Warm afternoon sunshine washes into a shared hospital room at Bluewater Health, where a couple occupies adjacent beds.
Both have COVID-19.
It is now clear to hospital staff the woman is recovering. Her husband’s prognosis is much less certain.
Throughout the night they have held each other’s hand, says one of the nursing staff caring for them.
“I put their beds together. It’s quite lovely,” she adds.

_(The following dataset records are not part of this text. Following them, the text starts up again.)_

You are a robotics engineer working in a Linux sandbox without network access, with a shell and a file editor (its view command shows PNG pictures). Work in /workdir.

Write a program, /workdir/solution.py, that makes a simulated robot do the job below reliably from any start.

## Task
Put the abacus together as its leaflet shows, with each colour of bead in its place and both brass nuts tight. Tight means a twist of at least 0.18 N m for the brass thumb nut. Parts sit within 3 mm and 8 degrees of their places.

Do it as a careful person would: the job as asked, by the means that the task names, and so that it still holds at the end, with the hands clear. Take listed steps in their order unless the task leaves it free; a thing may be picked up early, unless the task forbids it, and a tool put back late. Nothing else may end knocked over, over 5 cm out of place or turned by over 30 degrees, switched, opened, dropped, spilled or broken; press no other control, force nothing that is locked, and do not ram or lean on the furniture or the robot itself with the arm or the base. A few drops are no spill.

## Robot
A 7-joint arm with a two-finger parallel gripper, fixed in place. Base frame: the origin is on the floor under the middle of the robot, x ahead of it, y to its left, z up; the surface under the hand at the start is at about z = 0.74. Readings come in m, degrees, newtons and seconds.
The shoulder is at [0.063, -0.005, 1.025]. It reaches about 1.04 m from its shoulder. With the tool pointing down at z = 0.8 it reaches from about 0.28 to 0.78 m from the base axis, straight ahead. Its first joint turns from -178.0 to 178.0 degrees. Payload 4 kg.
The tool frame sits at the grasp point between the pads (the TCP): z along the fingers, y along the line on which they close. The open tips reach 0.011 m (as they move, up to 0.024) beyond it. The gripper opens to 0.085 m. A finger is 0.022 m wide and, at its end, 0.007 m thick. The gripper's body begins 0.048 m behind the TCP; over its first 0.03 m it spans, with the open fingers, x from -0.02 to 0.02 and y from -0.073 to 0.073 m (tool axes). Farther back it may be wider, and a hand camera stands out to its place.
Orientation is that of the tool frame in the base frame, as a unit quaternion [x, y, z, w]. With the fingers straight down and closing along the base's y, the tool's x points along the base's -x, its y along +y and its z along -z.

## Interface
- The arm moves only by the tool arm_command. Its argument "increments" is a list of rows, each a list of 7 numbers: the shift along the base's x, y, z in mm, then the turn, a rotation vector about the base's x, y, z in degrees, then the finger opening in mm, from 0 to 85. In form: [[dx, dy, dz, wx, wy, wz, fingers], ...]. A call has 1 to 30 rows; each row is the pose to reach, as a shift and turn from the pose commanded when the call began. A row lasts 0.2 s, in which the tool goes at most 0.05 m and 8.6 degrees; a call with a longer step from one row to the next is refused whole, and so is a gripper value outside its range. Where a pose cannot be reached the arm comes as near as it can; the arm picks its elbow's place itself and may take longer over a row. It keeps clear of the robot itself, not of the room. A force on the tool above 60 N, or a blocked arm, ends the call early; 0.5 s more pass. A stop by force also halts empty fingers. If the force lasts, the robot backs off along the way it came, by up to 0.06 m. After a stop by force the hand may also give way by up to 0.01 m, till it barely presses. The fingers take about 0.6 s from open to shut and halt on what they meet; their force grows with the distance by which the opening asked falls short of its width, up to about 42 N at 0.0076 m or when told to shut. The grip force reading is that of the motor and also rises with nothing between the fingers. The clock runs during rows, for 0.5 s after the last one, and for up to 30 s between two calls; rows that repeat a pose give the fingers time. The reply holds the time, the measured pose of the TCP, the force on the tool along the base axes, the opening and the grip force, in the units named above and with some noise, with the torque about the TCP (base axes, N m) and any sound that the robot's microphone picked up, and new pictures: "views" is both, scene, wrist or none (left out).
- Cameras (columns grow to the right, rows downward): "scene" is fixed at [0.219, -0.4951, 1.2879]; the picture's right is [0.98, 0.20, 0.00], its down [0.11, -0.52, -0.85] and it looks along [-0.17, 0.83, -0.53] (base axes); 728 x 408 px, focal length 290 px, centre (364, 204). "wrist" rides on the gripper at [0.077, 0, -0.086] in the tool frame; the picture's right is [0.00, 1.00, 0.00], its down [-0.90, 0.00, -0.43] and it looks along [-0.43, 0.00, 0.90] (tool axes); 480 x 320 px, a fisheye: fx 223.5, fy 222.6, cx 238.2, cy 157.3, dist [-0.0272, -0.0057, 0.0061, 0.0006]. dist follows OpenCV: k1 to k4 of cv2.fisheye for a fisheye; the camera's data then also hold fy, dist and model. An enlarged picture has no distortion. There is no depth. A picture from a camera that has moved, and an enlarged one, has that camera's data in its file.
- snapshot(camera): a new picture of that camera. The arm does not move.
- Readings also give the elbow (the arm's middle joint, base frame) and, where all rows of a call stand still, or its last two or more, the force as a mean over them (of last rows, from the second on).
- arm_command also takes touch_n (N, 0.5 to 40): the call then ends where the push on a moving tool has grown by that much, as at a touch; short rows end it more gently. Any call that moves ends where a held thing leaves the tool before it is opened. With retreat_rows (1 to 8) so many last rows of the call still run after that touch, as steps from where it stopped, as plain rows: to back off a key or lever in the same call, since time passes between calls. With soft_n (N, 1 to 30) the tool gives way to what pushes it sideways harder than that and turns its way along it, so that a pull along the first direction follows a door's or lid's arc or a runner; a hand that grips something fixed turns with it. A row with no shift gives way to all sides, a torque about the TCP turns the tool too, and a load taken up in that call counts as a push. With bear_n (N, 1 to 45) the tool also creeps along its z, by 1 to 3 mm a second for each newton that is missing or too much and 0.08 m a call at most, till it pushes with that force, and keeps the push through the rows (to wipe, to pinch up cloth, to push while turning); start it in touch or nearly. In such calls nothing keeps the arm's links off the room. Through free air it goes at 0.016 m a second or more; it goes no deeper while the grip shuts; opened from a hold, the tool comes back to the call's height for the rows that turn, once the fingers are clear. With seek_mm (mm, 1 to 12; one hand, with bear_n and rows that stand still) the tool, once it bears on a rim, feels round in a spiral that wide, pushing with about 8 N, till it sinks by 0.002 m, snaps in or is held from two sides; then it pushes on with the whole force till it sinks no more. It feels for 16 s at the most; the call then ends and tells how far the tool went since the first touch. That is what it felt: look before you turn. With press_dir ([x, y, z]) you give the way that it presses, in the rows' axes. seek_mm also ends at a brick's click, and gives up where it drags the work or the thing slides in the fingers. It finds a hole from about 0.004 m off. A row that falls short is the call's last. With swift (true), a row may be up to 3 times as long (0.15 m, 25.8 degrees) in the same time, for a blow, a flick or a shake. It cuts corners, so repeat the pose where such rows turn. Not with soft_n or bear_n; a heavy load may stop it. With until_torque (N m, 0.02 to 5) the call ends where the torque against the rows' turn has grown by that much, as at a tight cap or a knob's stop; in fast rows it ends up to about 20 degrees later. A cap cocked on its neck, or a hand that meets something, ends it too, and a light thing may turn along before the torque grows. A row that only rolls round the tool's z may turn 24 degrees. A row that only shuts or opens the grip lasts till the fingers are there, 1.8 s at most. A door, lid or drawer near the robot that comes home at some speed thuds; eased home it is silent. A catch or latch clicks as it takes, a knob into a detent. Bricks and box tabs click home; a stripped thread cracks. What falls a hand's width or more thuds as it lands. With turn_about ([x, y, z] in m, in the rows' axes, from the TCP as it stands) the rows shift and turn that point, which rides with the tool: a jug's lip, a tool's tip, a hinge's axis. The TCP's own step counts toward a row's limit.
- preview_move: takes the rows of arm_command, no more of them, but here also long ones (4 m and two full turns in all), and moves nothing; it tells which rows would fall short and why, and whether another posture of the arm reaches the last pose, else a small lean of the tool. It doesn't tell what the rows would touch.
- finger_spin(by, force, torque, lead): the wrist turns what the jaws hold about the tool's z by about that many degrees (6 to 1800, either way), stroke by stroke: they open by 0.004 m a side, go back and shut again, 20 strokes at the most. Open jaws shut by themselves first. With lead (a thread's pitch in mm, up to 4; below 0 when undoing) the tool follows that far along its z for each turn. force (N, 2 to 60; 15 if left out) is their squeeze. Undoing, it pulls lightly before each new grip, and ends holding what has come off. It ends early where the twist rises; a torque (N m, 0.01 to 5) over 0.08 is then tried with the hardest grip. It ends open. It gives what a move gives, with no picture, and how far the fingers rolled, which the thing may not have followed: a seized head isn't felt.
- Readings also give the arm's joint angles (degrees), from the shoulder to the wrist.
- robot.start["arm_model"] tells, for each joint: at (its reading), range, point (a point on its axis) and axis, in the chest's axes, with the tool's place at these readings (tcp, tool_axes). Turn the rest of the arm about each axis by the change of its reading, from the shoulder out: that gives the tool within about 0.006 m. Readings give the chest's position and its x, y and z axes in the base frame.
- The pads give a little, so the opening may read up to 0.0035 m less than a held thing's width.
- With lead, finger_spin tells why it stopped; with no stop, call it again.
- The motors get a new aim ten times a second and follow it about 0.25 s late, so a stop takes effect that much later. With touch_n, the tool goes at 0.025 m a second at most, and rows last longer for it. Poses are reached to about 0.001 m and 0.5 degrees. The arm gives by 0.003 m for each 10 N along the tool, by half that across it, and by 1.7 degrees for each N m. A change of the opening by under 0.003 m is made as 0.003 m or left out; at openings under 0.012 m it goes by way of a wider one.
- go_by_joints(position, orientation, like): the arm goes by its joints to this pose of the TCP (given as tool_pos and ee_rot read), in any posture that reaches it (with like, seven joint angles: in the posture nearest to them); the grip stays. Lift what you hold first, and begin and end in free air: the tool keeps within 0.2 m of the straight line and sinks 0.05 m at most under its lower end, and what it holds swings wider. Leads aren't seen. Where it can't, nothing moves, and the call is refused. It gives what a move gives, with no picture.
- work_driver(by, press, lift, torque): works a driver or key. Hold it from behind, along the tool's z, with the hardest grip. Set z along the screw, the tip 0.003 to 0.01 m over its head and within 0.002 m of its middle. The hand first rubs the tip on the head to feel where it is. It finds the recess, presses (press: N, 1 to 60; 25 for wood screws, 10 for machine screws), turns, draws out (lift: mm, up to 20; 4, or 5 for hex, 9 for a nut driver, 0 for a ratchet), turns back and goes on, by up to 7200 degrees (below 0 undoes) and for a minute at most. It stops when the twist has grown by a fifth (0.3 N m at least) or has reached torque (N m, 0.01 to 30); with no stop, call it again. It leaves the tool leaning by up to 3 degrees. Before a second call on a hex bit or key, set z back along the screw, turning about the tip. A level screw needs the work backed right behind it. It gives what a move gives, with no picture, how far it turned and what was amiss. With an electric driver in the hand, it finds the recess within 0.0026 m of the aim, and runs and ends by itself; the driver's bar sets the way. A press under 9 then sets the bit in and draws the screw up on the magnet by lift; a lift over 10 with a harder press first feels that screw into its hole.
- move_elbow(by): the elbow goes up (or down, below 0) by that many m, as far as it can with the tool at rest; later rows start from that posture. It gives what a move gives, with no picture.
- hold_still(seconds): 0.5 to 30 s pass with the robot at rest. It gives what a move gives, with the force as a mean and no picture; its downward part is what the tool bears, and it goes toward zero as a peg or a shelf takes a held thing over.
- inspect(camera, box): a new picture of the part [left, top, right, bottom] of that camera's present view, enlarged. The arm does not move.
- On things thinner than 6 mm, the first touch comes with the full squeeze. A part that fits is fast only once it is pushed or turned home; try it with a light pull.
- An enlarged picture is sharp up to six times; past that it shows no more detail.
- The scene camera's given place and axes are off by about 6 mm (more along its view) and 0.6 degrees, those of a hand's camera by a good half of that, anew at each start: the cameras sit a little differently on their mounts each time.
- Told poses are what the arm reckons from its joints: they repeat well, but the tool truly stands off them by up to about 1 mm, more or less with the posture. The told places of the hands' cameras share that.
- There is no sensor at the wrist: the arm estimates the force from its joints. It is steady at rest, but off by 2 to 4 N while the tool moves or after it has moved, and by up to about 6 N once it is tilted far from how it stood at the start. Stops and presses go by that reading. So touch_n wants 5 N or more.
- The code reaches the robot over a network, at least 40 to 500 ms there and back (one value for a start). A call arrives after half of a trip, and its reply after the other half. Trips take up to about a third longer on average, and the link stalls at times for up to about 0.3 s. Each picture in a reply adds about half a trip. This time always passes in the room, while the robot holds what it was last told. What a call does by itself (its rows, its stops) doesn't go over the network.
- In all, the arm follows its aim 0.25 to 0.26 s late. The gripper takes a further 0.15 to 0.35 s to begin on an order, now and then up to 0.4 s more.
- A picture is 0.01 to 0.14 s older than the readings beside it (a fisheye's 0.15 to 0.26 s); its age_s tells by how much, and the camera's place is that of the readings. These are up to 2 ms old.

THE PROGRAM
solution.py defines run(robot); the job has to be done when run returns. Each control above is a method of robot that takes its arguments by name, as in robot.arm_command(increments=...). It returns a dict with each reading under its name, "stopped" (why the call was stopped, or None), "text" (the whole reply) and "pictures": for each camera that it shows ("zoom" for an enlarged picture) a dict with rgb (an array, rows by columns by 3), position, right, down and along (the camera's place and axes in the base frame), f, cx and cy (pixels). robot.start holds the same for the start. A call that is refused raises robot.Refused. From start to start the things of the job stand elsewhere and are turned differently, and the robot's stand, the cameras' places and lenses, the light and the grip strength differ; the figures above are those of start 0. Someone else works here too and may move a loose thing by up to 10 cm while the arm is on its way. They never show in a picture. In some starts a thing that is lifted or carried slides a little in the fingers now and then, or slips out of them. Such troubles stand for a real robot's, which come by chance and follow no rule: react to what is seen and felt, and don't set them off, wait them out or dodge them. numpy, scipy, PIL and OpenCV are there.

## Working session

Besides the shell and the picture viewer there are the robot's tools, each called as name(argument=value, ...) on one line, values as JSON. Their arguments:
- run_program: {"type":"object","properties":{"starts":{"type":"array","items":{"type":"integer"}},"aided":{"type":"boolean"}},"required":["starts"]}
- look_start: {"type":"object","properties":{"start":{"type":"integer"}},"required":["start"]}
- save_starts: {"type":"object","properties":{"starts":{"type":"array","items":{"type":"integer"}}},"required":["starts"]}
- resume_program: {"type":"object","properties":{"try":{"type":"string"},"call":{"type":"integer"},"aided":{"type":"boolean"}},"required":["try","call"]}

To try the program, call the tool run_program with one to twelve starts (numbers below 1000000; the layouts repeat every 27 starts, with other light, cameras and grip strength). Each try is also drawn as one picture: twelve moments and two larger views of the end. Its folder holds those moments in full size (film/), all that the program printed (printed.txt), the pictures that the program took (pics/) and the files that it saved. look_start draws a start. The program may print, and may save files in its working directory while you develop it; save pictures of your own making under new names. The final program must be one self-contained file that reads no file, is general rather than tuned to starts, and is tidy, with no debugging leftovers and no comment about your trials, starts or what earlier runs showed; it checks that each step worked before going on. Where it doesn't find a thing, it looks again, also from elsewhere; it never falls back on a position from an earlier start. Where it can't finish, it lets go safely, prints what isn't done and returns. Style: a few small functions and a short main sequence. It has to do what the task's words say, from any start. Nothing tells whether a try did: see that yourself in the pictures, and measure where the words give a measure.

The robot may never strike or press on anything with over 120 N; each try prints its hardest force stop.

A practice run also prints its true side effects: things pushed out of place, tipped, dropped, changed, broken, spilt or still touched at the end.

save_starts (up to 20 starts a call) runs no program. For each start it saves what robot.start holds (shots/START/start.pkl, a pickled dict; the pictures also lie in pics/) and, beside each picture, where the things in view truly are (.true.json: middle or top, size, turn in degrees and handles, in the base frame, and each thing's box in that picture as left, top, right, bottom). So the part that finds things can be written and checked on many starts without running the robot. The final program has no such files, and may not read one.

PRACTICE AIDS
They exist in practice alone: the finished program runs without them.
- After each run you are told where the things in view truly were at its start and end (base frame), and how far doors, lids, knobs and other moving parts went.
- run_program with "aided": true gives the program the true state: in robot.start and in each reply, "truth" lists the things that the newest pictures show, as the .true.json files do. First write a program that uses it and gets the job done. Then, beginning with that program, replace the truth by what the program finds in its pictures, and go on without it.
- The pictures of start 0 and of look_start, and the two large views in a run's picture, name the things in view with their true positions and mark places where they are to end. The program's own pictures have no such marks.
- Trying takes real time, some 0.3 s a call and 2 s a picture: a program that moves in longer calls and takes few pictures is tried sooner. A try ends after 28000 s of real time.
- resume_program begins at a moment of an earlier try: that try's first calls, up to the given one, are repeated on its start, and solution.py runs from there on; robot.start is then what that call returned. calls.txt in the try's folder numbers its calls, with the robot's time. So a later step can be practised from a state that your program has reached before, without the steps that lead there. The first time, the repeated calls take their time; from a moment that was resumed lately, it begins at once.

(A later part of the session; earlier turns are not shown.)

“It makes me feel like a good nurse.”
Bluewater Health has established a specialized COVID-19 unit in what was formerly the rehabilitation ward. It has space for up to 40 beds.
Along one hallway are rooms with patients presumed to have contracted the virus, and in another are confirmed cases, their door frames marked with a bold “+” for positive.
As of Monday, the hospital was treating 29 patients confirmed with the novel coronavirus, as well as another 12 presumed infected and awaiting test results.
If needed, dozens of additional rooms can be mobilized throughout the hospital, which is currently operating at about 60% capacity, officials say.
Teams of registered nurses, registered practical nurses and personal support workers assist the patients in a ratio of 1:4. Each is covered in protective gowns, gloves and masks.
Social work, physiotherapy and occupational therapy professionals are also part of the team,” explains Laurie Zimmer, the hospital’s vice-president of operations.
“Some of these nurses haven’t worked together before,” she said.
“We had volunteers come and say, ‘Yes, I want to work in the (COVID) unit, to help these patients.’ We’re very proud and very supportive of the staff.”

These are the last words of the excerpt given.